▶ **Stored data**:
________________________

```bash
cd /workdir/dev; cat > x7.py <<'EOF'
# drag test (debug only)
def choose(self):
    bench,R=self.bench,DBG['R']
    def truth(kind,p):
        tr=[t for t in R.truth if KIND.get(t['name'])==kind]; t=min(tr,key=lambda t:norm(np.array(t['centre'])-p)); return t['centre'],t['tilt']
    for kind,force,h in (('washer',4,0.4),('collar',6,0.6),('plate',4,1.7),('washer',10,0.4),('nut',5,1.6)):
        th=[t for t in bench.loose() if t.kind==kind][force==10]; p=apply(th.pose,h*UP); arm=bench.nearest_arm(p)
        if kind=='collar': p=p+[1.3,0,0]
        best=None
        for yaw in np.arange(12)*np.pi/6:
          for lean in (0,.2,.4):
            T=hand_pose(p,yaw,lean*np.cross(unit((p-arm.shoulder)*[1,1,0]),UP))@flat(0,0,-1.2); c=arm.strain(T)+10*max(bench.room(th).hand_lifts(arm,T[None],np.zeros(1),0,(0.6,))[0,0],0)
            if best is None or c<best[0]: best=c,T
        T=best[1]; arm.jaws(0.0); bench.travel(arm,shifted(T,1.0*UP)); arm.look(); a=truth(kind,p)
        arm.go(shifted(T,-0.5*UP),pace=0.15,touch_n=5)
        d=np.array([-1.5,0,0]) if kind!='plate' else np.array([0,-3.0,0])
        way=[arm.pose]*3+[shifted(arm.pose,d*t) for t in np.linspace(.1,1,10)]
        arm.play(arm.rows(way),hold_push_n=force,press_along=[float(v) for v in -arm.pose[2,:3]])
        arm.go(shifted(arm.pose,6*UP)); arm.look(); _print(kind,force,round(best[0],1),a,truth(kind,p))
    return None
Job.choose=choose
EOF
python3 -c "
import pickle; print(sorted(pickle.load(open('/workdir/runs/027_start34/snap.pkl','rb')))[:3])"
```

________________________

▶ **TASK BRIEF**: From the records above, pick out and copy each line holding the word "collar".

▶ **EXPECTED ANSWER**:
    for kind,force,h in (('washer',4,0.4),('collar',6,0.6),('plate',4,1.7),('washer',10,0.4),('nut',5,1.6)):
        if kind=='collar': p=p+[1.3,0,0]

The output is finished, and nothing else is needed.